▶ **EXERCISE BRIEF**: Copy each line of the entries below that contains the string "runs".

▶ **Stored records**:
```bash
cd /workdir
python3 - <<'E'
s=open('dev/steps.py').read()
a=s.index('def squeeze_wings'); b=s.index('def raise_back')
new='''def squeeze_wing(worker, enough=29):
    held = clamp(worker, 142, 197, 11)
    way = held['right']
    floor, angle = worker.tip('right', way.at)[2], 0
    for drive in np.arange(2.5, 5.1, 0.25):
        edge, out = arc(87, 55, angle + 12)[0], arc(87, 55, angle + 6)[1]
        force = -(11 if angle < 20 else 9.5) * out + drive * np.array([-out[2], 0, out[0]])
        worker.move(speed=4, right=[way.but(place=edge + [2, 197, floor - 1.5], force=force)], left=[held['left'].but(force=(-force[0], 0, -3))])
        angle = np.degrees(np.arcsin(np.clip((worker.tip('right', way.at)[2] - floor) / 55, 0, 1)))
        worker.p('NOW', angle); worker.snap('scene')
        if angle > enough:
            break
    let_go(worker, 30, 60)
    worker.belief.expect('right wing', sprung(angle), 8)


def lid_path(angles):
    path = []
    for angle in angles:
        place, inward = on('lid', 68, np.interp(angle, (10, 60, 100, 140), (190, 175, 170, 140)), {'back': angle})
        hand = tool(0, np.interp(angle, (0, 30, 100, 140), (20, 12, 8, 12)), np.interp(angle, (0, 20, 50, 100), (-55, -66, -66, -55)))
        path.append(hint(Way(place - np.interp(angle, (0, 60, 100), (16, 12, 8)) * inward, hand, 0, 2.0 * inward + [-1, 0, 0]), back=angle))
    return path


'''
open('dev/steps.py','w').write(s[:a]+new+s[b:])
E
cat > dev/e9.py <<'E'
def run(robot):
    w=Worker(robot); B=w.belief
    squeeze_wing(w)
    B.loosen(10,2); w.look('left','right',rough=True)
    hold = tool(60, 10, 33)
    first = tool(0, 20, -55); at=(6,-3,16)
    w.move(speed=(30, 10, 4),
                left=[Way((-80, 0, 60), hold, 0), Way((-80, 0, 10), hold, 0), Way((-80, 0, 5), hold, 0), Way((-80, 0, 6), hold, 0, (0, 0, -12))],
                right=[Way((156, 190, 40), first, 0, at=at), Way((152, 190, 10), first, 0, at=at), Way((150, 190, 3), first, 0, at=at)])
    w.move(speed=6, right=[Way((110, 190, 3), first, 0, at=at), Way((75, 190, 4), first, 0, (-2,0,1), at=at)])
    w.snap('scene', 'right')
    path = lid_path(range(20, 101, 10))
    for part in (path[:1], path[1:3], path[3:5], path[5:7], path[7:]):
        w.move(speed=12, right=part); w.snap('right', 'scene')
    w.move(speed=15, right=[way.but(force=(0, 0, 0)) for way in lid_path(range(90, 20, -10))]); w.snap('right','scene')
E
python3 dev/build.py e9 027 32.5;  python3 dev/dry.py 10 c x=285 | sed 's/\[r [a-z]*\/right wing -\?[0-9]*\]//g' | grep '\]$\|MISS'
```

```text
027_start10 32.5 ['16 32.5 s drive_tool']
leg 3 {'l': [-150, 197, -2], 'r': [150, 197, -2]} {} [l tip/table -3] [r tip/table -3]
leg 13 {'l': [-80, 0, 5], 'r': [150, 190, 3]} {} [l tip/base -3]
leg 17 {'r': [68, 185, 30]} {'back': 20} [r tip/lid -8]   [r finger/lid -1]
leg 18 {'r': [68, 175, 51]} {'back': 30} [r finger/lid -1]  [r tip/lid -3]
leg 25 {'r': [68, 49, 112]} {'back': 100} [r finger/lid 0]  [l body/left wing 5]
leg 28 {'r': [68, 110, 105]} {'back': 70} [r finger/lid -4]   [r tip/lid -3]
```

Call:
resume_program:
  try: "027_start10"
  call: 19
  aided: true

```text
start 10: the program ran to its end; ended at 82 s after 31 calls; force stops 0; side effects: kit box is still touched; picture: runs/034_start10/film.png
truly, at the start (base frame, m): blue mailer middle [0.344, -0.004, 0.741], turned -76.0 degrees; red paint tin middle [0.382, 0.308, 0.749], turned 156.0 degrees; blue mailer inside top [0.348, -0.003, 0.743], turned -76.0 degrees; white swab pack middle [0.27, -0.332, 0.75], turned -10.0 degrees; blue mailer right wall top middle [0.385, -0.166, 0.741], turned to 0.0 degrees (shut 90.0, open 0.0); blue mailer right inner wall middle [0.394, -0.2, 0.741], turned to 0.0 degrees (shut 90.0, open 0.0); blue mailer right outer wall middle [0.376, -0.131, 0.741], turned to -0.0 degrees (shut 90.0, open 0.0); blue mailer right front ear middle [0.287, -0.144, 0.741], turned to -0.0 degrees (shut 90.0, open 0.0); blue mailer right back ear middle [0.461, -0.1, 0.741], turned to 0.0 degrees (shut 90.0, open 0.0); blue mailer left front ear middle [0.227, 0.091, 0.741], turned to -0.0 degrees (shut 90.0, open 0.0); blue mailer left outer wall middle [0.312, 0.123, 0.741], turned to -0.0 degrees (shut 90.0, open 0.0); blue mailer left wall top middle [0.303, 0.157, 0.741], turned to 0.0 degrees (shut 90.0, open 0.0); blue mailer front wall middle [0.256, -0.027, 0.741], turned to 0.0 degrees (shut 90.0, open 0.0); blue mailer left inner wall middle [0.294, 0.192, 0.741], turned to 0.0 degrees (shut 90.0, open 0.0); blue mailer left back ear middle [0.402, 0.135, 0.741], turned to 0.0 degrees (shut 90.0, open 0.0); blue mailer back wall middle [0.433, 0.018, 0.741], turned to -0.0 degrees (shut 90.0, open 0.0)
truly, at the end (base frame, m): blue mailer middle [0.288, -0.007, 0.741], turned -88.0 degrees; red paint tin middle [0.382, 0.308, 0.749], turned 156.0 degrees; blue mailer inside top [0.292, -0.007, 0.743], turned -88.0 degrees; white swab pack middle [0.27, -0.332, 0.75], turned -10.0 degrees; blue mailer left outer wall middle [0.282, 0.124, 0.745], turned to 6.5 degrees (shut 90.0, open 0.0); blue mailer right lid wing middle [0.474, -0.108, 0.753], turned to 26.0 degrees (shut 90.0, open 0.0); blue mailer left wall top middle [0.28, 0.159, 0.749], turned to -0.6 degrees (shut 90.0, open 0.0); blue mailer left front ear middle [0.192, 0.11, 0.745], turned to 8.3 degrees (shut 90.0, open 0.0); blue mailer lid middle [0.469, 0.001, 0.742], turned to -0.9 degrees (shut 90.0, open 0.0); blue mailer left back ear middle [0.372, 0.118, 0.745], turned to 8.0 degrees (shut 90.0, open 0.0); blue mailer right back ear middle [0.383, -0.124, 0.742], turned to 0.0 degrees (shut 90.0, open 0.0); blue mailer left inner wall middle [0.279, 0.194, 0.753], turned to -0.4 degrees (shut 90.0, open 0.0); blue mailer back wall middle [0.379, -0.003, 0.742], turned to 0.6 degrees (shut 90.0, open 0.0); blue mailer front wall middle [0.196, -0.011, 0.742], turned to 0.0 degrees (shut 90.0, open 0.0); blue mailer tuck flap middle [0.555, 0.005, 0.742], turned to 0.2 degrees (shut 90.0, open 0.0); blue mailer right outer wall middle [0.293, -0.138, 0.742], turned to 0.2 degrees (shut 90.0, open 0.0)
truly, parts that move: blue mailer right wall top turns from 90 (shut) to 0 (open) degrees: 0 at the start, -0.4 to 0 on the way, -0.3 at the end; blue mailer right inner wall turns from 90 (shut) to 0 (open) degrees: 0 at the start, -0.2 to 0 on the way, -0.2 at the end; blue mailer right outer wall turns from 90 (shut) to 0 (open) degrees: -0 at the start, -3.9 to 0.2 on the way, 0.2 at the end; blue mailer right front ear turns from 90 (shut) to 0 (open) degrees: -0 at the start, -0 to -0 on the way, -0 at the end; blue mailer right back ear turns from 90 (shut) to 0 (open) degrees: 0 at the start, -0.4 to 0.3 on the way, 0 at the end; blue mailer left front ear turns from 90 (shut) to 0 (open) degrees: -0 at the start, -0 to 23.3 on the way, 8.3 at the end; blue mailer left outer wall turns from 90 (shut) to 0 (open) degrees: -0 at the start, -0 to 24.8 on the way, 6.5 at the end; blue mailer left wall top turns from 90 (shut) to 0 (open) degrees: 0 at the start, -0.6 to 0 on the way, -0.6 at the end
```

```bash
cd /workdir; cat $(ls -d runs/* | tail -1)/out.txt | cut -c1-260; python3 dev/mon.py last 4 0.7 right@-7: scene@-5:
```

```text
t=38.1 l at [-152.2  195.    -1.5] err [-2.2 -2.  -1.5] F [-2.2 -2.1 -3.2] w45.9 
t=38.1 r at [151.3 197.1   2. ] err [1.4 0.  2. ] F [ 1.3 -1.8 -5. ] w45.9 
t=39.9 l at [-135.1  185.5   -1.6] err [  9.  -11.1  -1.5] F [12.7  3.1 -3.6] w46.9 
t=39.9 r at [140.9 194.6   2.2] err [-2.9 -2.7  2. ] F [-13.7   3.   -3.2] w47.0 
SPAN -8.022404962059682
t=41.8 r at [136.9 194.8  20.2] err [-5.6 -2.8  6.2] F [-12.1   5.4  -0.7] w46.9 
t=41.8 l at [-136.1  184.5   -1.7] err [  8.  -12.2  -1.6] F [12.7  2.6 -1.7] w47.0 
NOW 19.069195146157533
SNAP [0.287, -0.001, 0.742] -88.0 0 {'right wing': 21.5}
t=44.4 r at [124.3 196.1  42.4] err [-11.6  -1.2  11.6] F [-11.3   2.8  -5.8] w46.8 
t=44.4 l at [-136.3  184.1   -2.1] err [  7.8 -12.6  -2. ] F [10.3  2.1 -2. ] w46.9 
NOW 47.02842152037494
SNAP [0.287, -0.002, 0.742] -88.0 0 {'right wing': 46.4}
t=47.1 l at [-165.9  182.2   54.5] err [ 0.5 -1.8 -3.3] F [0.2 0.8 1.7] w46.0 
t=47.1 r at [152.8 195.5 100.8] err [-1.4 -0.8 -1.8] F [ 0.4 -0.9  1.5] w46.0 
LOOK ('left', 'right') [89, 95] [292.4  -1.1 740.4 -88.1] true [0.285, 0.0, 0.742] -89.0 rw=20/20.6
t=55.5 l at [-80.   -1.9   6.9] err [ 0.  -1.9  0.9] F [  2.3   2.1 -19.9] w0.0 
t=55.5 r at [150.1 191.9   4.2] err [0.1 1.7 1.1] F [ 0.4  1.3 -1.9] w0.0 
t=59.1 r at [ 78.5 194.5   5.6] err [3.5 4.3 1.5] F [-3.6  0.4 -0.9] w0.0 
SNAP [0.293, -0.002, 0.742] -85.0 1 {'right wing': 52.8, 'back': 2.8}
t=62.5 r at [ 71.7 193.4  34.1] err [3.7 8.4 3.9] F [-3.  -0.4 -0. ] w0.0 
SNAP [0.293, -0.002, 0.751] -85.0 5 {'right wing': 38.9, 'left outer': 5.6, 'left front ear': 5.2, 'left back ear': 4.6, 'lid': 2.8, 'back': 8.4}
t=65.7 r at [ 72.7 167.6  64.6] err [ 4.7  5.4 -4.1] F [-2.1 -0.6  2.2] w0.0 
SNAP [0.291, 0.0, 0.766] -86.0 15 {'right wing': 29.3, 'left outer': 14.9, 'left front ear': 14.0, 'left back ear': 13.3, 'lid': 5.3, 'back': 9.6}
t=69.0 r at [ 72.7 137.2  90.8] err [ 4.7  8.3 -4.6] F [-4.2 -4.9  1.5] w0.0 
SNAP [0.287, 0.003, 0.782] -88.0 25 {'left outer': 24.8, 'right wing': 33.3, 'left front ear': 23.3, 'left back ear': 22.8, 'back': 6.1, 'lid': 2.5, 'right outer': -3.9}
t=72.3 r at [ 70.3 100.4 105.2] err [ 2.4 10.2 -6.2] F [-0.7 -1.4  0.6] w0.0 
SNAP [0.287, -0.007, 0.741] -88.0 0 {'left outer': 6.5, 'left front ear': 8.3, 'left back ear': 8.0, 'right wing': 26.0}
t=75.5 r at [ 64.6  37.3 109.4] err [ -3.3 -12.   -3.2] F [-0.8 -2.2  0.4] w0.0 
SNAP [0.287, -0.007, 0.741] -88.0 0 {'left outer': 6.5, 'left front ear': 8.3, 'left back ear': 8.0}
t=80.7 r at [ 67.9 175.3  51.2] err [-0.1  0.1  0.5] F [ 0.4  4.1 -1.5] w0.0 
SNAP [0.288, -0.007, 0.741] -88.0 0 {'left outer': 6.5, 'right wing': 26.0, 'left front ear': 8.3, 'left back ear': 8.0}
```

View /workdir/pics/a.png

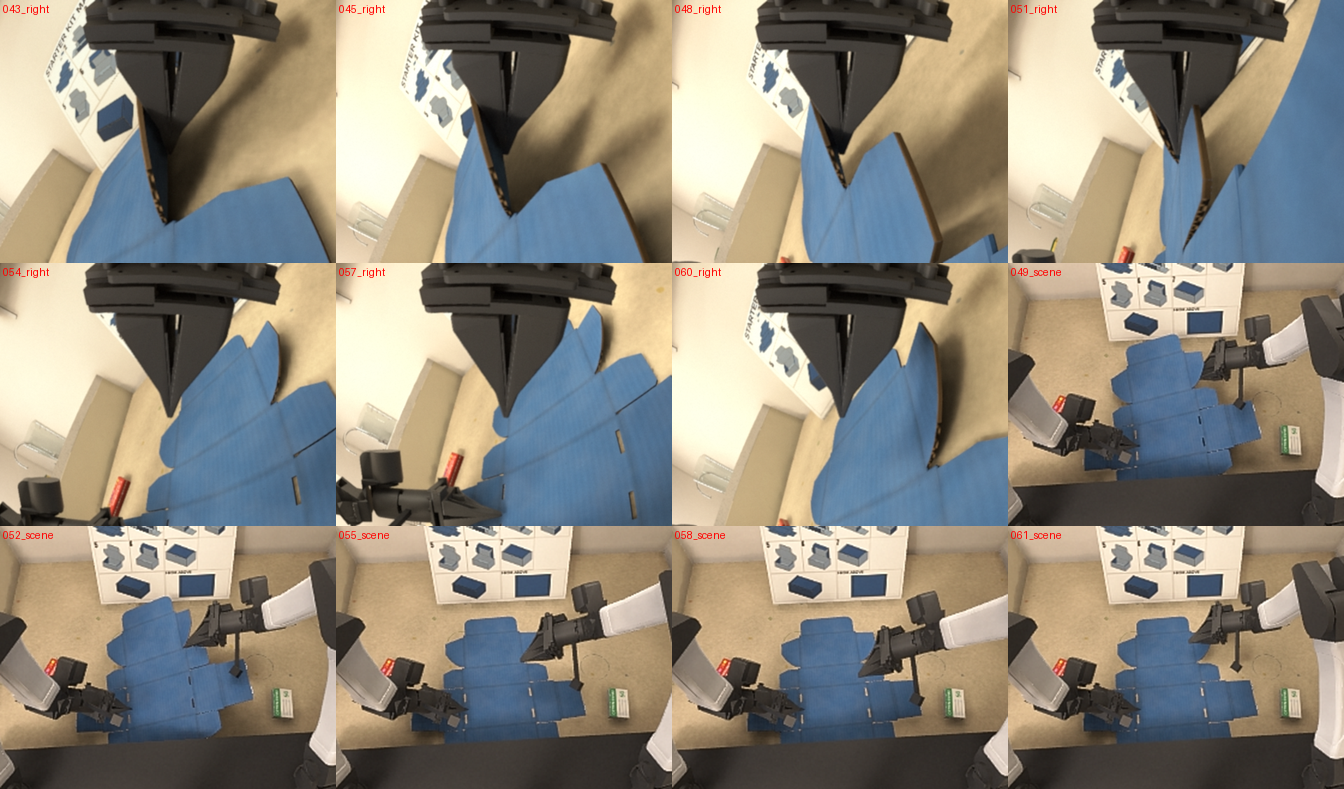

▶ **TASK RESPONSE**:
start 10: the program ran to its end; ended at 82 s after 31 calls; force stops 0; side effects: kit box is still touched; picture: runs/034_start10/film.png
cd /workdir; cat $(ls -d runs/* | tail -1)/out.txt | cut -c1-260; python3 dev/mon.py last 4 0.7 right@-7: scene@-5:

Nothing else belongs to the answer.